今週は書評ではなくて、ある体験を話して書評の変わりとさせていただきます。今、本当に書きたくなった事はこっちなのです。


ある夏の日の体験です。

電車の中に、アリが2匹いました。

1匹は羽蟻で、もう1匹は小さいアリです。

どちらも自分の体に止まって、歩いて、自分の肌に痒みを与えてきました。

初めは風が体毛を動かして、それが痒いと思わせてるのかなと思ったら、アリが歩いていたわけです。

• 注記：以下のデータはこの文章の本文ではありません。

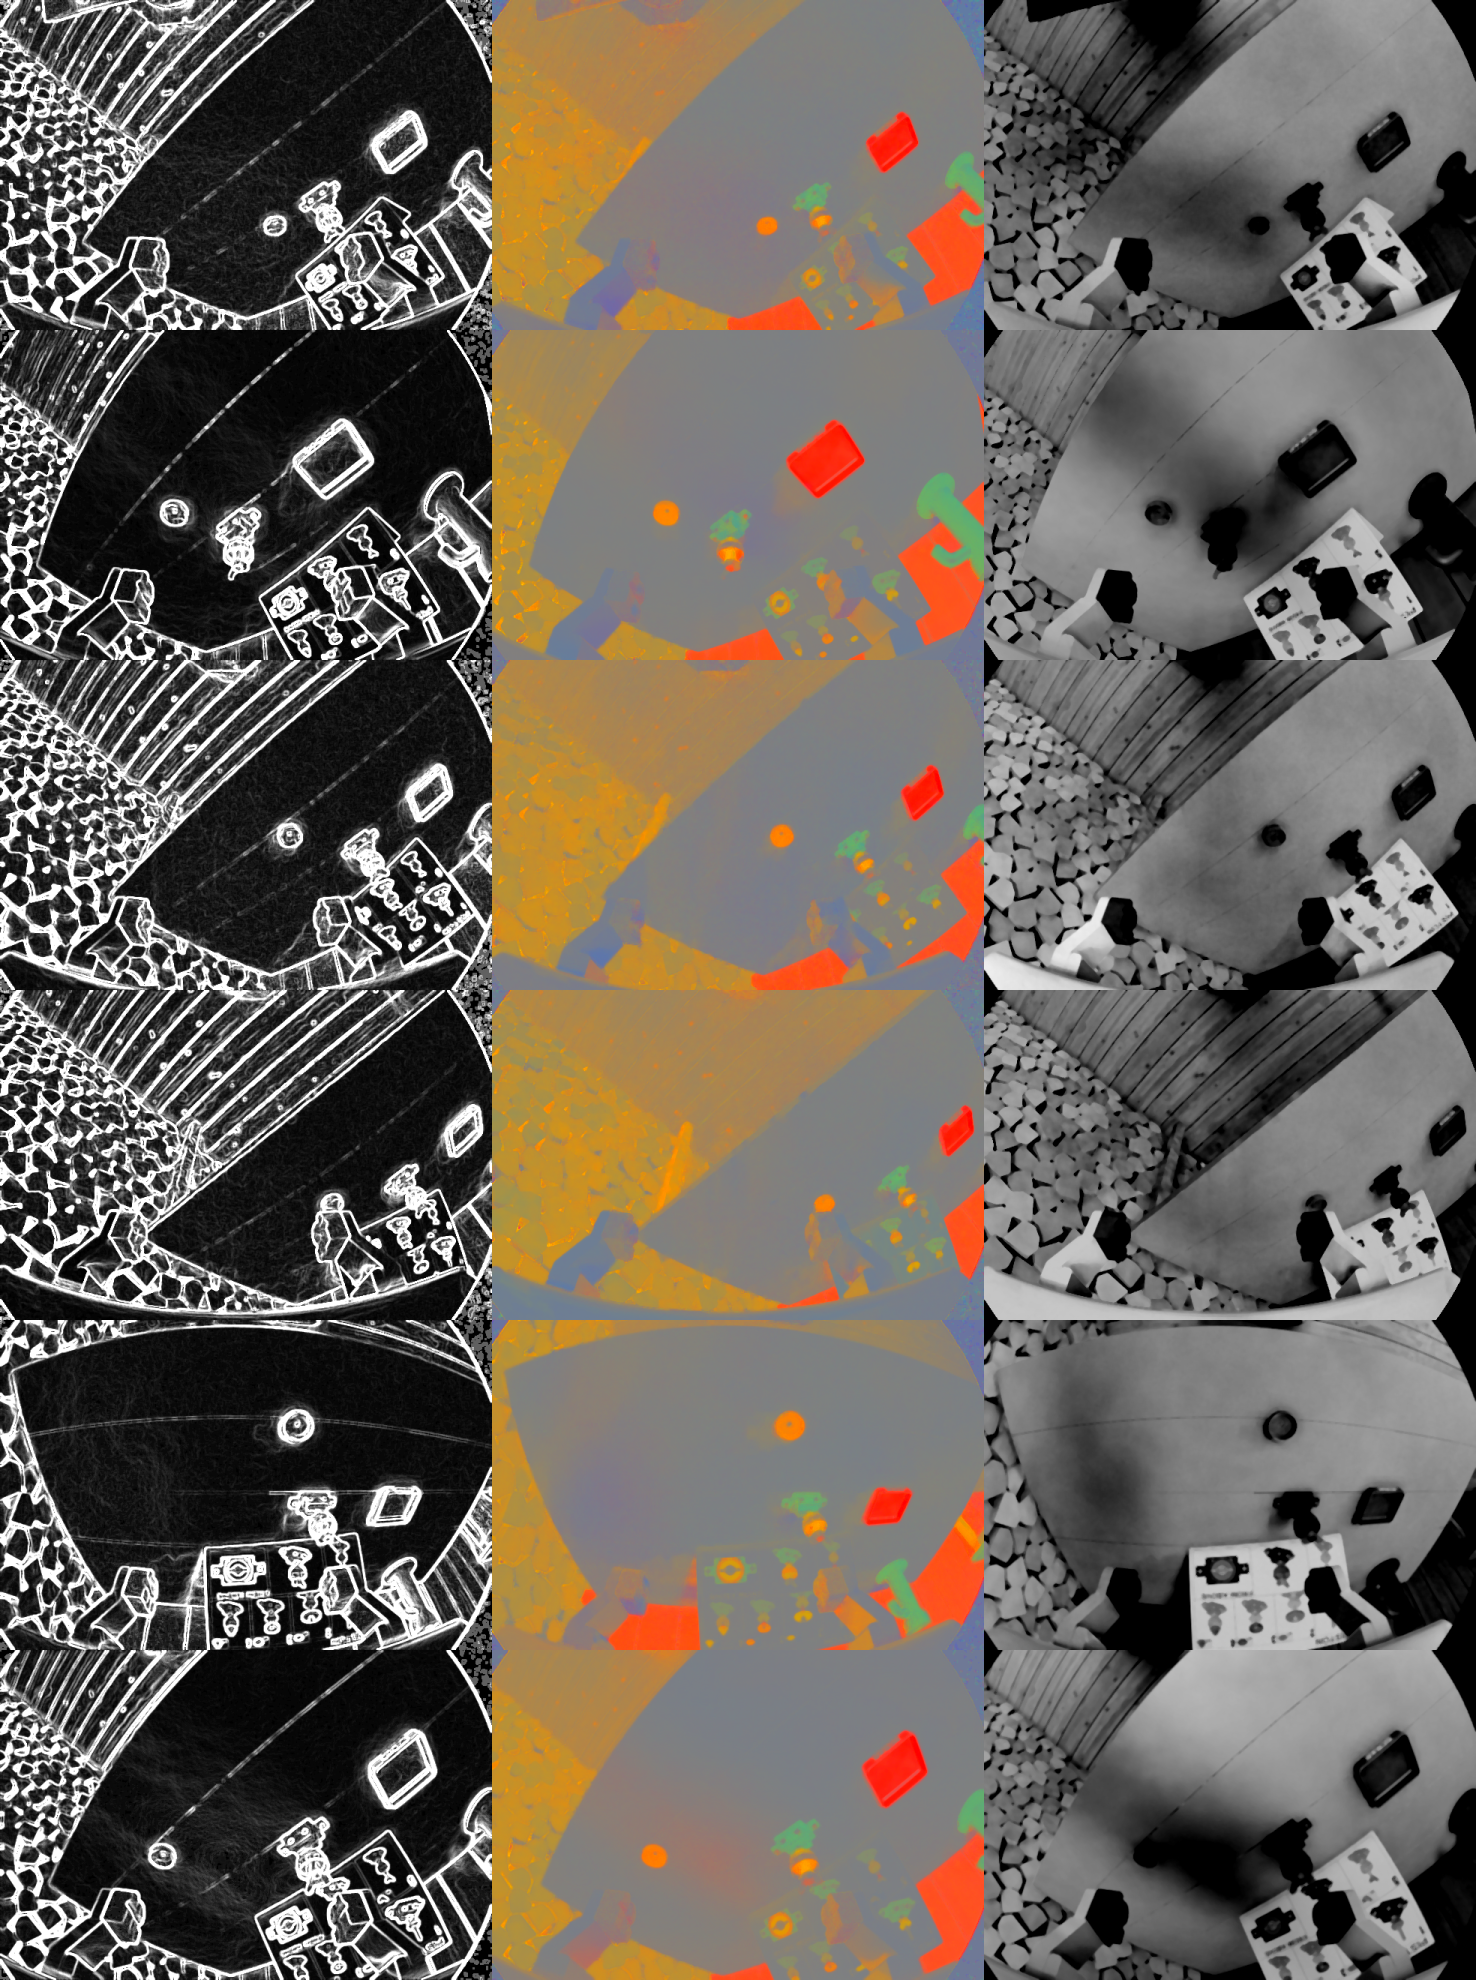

潰すのは簡単です、でも、それはかわいそうだ。息をかけて体から飛ばしてしまえば事足りると思ったわけです。

ところが、羽蟻の方は飛んで行ったけど、小さいアリの方は飛んでいかない。

息をかけるたびに、必死になって踏みとどまり、私の体を上ってくるのです。

そこで思ったのです。このアリは、今とてつもない不安の中にいるんだと。

アリは群で生きる生き物です。目は退化していて、触角で相手のフェロモンとかを感じ、仲間かどうか判断する生き物です。

フェロモンはアリの巣の女王アリのフェロモンに依存するので、同じ種族だろうとフェロモンが違えば部外者です。アリの世界では部外者は敵扱いで、攻撃されてしまう宿命を持っています。

つまり、この、電車の中で自分の体を這い上がってくるアリは、間違いなく仲間から逸れた、もう長い事生きることができないアリなのです。元々の彼の巣から数キロも離れ、そして今も離れ続けてしまっている彼は、この先長く生き残る事はできません。

それがわかっているのかいないのか、彼は自分の体にしがみつきます。自分の体から甘い匂いでもでているのかもしれませんが、ここで風に吹かれて飛んでしまっては、もう自分がわかる匂いの場所には2度といけない。行けるとしても、とてつもない労力が必要になる。そんな労力を払う力は自分には残っていない。ここで留まらないと自分はもうだめな気がする、、、と考えているかのように、私はそのアリを見てしまったのです。

そうなると、私はどうしたら良いのでしょう。本当にちっちゃいのです。2〜3ミリあるかないかでしょうか。放っておいても、服と肌が擦れた時に、偶々そこにいたら潰れてしまいそうなくらい小ちゃいアリなんです。不安だからか、よく動き回って、危なっかしくてしょうがないんです。

でも、このまま自然に任せても、彼は長くは生きられないだろう。それならいっそ一思いに、苦しむことなく潰してしまうのが情けというものなのか?いや、私は昆虫相手とはいえ、これが情けだと言えるだけの人間なのか? 上位存在なのか? 介錯する人は本当に覚悟が必要なんだな。死という事に、命というものに、どれだけ真剣に向き合ったことがあったかな。向き合っていても、忘れてしまっているのかもしれない。だから神様は時々、忘れてないかいと、メッセージを伝えてくるのかな・・・といろいろな事に思いを馳せたのです。

そうしたら、アリは急に反転し、私の体を下り、指先からバッグにうつり、地面にうつり、姿を消したのでした。